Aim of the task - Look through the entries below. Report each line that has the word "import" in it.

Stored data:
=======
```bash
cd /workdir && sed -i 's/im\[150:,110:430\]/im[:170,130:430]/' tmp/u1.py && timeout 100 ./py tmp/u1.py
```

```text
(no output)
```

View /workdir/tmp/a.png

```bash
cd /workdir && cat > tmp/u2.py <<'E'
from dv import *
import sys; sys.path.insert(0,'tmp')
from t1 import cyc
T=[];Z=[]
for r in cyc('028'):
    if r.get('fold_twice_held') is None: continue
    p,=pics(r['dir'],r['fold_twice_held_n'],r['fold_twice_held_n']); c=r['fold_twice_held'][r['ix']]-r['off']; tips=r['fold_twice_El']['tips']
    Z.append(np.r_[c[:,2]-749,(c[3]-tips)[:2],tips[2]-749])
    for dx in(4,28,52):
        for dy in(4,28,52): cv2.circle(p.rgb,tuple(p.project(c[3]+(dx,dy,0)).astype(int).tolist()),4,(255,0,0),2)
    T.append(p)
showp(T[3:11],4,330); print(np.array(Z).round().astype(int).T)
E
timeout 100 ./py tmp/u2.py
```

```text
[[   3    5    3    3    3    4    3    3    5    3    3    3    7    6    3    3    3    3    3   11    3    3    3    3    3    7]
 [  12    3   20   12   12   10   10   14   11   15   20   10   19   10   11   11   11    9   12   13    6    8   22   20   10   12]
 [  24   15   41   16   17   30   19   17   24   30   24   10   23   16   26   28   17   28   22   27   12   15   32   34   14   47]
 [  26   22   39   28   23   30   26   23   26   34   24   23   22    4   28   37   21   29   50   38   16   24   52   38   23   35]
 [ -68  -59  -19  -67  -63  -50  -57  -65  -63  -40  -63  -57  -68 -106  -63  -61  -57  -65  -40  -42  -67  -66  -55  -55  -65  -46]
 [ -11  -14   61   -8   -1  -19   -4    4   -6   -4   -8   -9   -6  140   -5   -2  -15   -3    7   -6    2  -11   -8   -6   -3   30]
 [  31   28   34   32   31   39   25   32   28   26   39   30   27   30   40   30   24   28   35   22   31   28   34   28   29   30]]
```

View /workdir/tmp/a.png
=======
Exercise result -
from dv import *
import sys; sys.path.insert(0,'tmp')
from t1 import cyc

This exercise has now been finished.